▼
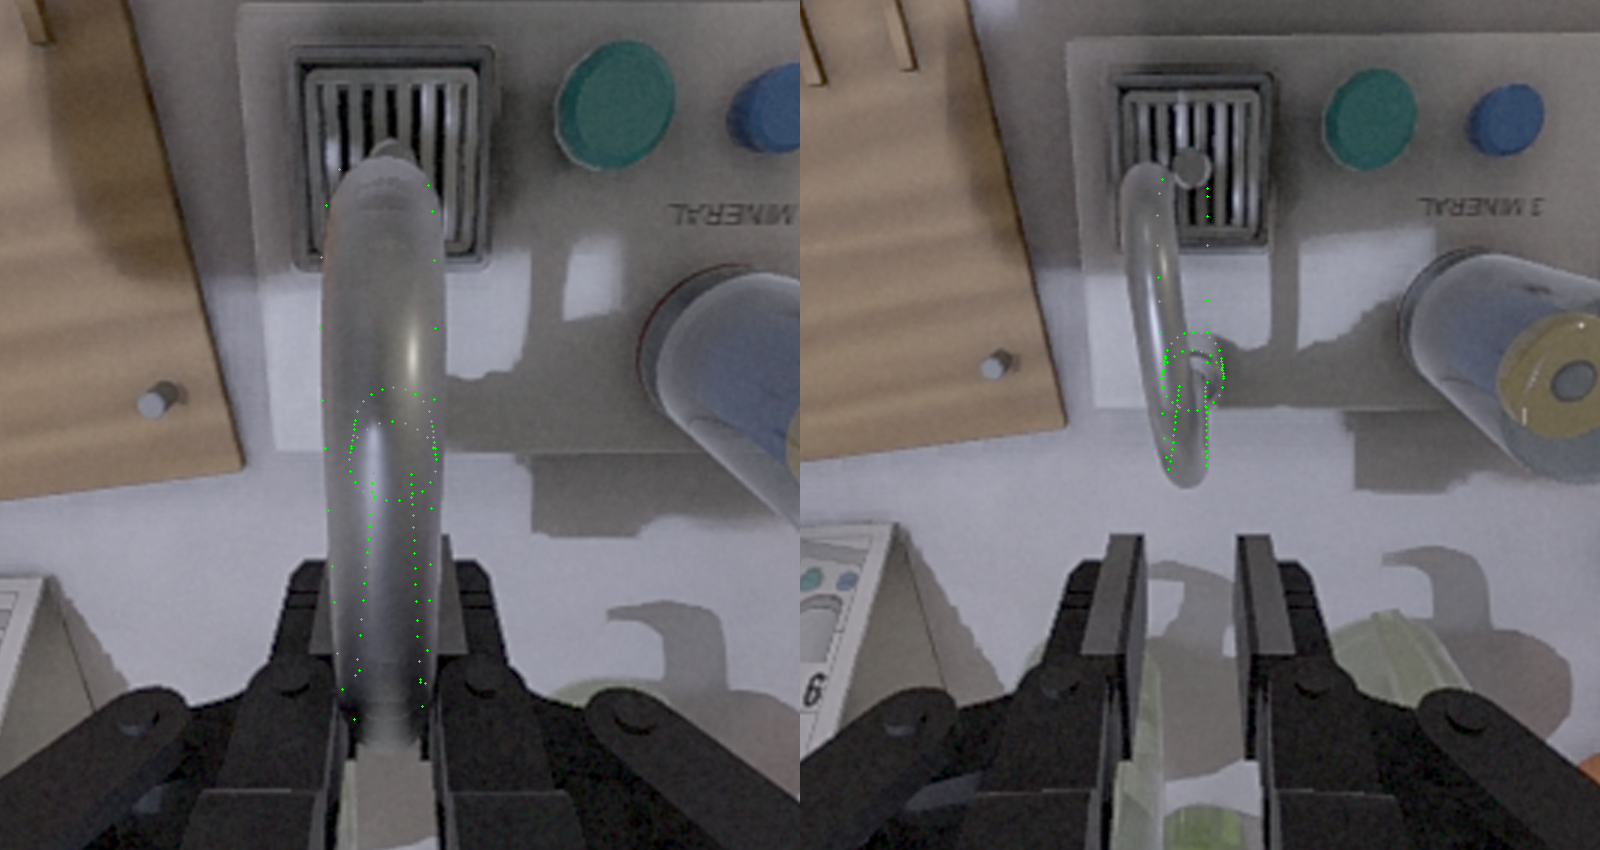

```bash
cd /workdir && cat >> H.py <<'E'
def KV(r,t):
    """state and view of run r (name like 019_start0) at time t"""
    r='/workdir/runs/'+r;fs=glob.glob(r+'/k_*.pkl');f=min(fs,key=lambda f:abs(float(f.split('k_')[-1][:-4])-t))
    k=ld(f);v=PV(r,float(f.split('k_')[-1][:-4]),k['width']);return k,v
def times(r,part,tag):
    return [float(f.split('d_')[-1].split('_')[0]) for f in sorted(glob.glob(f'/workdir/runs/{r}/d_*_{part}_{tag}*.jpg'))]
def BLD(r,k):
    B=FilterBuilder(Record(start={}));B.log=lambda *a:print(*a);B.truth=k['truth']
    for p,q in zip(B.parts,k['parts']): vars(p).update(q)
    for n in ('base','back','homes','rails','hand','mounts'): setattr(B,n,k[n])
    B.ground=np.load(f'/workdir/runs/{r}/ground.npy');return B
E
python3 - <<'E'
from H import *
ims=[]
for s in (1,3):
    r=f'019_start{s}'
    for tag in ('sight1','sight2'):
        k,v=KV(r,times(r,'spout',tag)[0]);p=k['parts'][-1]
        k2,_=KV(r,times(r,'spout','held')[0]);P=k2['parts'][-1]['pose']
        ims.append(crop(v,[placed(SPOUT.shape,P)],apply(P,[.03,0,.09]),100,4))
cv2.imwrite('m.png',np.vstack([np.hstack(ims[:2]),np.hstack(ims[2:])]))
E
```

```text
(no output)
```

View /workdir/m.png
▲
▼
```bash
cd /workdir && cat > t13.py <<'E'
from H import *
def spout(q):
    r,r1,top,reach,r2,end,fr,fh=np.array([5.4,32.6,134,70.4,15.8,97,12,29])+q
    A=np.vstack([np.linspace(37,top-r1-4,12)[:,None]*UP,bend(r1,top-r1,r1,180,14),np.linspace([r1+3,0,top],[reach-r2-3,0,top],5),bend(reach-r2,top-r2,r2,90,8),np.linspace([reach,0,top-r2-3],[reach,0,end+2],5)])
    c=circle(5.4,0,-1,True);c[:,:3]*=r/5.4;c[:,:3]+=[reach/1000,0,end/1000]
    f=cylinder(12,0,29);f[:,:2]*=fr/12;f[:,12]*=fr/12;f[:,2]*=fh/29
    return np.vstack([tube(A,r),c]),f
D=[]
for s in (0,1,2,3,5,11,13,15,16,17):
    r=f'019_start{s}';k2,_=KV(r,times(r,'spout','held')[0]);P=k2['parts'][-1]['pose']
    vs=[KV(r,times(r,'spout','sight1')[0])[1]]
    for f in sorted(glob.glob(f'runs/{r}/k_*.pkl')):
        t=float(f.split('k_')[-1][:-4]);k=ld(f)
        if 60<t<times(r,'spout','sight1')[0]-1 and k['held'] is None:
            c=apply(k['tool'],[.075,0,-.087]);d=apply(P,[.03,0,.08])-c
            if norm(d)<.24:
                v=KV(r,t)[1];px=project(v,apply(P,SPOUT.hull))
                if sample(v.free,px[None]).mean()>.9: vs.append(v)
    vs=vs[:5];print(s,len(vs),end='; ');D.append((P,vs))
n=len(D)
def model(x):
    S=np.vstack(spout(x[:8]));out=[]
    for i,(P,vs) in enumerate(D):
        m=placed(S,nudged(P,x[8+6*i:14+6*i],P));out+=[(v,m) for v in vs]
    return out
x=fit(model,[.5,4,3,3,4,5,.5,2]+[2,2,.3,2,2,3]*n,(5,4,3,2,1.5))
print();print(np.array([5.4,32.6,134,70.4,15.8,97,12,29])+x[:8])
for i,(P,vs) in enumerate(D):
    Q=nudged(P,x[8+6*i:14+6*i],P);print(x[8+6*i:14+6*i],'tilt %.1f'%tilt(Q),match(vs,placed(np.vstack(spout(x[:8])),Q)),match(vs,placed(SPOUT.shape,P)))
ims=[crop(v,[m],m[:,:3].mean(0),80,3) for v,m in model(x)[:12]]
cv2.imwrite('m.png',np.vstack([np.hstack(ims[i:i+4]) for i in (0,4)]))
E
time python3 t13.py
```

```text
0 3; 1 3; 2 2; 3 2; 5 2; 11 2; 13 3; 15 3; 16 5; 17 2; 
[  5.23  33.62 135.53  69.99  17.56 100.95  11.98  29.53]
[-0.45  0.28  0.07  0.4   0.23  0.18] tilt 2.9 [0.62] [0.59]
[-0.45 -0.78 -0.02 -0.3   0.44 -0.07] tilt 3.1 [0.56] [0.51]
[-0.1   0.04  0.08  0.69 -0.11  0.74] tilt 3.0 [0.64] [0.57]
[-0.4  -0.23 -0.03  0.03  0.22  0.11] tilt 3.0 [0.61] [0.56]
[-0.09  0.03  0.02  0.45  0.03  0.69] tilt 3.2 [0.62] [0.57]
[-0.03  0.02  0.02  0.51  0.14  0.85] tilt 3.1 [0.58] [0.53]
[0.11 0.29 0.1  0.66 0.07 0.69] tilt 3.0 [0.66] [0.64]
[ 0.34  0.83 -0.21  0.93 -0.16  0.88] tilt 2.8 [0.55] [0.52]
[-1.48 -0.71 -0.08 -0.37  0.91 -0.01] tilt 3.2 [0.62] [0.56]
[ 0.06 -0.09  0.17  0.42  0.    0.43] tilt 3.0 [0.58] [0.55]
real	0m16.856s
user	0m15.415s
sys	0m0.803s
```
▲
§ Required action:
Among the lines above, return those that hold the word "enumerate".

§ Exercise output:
    for i,(P,vs) in enumerate(D):
for i,(P,vs) in enumerate(D):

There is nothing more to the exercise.